Ce film est une claque magistrale. A la fois hommage vibrant aux mythiques comédies musicales d’antan et aux pas de danse gracieux et effrénés de Fred Astaire et Gene Kelly, « La La Land » n’en reste pas moins un long-métrage résolument moderne. Au son des mélodies endiablées ou feutrées, le spectateur amateur de comédies musicales n’a d’autre choix que de se laisser emporter dans ce tourbillon onirique peuplé de douces illusions. Le temps de l’insouciance se révèle néanmoins de courte durée car si Sebastian (Ryan Gosling) et Mia (Emma Stone) rêvent de se faire un nom dans le paysage hollywoodien, ils encaissent surtout sans défaillir toutes sortes d’humiliations au pouvoir suffisamment dévastateur pour risquer de faire voler en éclats leurs folles ambitions.

L’aspirante comédienne repart vaincue et blessée d’auditions où elle brille pourtant de mille feux tandis que le pianiste virtuose se bat pour faire renaître le jazz de ses cendres. Derrière la pétillante comédie musicale se cachent effectivement des messages plus profonds. L’histoire d’amour change sans cesse de tonalité, jusqu’à ce que le spectateur se rende compte que l’amertume déteint inexorablement sur l’optimisme ambiant.
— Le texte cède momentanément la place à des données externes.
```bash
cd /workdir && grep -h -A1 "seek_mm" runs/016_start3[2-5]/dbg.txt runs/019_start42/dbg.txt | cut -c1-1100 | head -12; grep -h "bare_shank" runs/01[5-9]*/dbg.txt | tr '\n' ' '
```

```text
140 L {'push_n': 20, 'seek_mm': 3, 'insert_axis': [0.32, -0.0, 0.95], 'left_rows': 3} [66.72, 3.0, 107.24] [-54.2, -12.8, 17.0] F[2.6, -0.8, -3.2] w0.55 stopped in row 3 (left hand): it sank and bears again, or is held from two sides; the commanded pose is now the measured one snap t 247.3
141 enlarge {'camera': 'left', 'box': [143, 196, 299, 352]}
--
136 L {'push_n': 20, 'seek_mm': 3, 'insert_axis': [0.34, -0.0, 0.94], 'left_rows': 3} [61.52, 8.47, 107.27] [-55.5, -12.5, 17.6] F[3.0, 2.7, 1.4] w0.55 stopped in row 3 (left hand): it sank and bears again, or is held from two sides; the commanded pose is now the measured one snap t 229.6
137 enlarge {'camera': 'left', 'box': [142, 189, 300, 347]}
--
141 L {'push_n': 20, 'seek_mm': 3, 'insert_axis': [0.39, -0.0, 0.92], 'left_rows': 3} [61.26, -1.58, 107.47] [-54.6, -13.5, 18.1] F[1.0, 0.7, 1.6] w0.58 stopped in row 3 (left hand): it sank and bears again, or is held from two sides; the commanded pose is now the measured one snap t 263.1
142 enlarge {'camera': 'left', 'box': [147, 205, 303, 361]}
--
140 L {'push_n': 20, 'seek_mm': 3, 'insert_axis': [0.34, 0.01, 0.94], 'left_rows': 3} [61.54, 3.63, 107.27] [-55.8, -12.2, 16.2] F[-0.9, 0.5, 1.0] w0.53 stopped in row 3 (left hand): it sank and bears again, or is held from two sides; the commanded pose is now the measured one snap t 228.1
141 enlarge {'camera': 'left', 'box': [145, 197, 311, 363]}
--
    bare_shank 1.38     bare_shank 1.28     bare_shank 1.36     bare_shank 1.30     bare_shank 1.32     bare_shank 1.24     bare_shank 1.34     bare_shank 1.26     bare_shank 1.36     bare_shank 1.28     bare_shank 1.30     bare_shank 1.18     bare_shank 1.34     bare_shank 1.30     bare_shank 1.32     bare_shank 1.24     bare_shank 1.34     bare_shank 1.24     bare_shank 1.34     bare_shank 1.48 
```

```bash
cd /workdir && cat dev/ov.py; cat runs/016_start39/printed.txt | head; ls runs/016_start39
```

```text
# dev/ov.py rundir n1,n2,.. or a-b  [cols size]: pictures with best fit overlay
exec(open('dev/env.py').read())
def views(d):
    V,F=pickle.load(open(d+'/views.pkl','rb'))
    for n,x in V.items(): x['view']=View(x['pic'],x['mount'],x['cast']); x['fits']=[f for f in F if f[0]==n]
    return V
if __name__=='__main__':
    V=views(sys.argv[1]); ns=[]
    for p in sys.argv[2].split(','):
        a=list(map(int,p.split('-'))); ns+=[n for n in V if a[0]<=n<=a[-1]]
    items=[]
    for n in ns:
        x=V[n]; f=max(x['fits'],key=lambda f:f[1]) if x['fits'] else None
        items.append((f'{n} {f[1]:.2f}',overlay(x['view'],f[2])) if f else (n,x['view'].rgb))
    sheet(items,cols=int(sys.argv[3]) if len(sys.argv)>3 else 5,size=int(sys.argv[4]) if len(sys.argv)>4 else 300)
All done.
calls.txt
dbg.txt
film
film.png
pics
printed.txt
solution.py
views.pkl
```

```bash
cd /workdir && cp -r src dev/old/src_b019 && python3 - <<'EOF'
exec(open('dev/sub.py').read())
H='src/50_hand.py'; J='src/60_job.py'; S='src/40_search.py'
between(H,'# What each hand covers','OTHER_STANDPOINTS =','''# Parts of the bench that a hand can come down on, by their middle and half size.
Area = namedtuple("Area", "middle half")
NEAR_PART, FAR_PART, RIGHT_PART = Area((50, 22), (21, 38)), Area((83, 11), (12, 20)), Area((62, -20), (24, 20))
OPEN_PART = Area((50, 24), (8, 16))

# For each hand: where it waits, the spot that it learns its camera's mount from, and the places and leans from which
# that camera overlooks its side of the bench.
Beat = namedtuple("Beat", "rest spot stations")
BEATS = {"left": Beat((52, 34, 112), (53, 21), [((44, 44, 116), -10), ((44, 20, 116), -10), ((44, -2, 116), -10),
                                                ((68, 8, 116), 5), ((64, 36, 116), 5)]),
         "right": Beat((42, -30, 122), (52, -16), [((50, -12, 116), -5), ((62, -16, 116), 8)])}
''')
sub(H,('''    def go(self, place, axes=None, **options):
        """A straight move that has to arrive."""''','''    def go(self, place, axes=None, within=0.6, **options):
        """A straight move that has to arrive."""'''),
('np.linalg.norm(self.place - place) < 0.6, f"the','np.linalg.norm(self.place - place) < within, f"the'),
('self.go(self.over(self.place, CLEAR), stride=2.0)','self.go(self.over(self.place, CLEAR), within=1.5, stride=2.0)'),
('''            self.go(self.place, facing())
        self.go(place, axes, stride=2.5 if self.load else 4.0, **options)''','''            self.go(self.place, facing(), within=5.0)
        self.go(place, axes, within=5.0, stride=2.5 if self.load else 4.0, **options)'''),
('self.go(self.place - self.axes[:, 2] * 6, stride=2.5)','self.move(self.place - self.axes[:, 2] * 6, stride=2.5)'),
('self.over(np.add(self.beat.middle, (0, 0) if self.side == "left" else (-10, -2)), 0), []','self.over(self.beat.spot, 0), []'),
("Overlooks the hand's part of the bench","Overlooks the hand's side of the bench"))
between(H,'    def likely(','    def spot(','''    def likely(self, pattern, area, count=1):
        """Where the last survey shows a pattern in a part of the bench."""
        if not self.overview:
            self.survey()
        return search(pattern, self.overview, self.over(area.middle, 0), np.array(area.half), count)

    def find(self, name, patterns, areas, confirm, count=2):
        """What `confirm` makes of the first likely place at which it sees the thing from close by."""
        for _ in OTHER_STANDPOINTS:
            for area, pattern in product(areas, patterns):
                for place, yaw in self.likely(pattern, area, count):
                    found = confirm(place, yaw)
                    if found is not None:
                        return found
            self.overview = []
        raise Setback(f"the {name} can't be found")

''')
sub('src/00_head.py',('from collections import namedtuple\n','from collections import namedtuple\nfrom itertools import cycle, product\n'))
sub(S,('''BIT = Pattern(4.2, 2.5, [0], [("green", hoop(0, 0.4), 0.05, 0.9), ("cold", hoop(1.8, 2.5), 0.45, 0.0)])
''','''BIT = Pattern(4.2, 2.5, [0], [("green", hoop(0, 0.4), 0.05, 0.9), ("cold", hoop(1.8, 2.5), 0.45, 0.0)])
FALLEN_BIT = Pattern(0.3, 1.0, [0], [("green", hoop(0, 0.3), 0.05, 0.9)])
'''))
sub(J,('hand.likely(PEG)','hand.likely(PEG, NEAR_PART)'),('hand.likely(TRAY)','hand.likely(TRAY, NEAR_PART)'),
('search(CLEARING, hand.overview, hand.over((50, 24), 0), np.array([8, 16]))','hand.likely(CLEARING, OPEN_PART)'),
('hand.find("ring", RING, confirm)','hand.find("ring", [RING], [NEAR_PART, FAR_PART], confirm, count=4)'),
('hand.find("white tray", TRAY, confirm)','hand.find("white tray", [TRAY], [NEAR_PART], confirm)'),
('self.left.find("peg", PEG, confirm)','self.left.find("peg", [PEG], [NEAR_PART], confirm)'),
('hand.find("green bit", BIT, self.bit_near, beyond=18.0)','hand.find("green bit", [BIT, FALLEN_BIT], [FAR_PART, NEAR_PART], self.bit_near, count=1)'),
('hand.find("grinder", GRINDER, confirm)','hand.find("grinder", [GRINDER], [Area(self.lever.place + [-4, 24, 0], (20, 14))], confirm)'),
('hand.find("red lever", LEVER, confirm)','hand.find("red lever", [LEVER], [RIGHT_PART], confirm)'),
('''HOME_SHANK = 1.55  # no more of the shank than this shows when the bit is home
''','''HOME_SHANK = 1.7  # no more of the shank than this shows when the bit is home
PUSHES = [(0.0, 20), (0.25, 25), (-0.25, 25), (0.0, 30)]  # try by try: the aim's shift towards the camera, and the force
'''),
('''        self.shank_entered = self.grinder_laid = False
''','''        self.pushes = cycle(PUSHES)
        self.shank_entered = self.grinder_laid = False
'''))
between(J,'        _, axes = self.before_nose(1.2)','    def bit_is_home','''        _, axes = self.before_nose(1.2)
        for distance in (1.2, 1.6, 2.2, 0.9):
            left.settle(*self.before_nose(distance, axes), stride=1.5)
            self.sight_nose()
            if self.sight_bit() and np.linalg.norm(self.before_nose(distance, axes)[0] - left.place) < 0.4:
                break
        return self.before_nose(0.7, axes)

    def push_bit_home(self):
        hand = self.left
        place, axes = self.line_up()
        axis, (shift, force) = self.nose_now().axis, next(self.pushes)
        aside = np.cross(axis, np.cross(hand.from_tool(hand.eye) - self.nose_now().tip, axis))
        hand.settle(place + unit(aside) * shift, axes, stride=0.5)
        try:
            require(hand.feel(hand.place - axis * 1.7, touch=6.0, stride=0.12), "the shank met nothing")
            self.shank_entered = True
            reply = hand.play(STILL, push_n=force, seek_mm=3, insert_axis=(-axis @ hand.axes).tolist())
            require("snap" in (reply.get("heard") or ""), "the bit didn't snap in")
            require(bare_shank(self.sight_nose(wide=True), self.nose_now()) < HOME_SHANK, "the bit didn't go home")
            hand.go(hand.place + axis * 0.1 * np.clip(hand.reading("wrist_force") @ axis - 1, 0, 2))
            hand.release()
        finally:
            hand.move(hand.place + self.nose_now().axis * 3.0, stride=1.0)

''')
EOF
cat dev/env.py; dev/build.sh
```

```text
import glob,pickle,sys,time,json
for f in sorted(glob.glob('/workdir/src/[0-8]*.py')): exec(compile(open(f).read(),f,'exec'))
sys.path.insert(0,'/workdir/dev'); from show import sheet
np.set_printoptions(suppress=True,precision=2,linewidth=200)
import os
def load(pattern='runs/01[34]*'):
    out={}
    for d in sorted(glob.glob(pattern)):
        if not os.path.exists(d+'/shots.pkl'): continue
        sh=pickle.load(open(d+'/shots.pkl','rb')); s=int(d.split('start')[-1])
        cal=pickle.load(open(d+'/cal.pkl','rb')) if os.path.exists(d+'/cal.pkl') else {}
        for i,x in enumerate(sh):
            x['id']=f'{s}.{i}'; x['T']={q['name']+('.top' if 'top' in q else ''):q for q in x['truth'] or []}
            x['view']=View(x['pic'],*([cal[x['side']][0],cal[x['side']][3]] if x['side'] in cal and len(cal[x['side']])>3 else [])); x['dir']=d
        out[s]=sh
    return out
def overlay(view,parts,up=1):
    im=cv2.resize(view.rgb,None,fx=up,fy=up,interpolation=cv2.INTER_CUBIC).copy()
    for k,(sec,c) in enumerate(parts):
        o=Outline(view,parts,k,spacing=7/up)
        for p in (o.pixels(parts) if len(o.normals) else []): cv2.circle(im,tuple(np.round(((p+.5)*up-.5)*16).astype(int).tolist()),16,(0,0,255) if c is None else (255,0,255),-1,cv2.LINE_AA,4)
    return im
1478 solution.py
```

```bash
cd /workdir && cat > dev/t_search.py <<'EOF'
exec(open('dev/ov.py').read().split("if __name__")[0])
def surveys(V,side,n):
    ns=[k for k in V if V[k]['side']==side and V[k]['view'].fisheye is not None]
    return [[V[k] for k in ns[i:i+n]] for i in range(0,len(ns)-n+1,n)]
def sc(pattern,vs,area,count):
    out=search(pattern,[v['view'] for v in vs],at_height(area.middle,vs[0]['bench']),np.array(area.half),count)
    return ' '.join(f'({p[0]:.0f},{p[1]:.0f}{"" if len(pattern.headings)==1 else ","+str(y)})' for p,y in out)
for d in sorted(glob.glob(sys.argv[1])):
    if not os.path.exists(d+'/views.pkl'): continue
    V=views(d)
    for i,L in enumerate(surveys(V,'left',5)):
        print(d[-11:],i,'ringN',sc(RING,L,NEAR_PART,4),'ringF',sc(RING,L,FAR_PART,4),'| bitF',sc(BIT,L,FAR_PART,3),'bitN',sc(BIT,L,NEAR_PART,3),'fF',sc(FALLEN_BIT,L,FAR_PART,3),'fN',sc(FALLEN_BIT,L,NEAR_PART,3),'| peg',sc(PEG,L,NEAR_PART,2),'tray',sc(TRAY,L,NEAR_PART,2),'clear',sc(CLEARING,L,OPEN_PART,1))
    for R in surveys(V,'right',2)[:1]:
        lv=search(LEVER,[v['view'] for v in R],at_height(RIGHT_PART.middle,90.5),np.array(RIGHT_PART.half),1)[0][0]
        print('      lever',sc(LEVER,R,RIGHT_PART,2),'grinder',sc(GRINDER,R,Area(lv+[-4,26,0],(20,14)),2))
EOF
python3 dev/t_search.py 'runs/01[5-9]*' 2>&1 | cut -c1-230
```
Sebastien et Mia s’agressent d’abord mutuellement à chaque fois qu’ils se rencontrent. Le désir de la jeune femme pour le musicien n’est pas réciproque avant que ce dernier ne succombe à son tour. L’ivresse de leurs sentiments inspire ensuite au cinéaste de superbes chorégraphies aériennes (George Sand ne disait-elle pas qu’ « un grand amour rend léger tous les maux qui nous semblent trop lourds à porter seul » ?). Leur relation n’a effectivement jamais été aussi forte qu’au moment où nos deux tourtereaux courraient après le succès. Ils savaient trouver les mots pour s’encourager mais le romantisme a été relégué au second plan lorsque le temps est venu pour chacun de se focaliser sur ses propres ambitions. La désillusion sentimentale a ainsi pris le pas et n’a cessé de croître sur fond d’aspirations professionnelles contrariées.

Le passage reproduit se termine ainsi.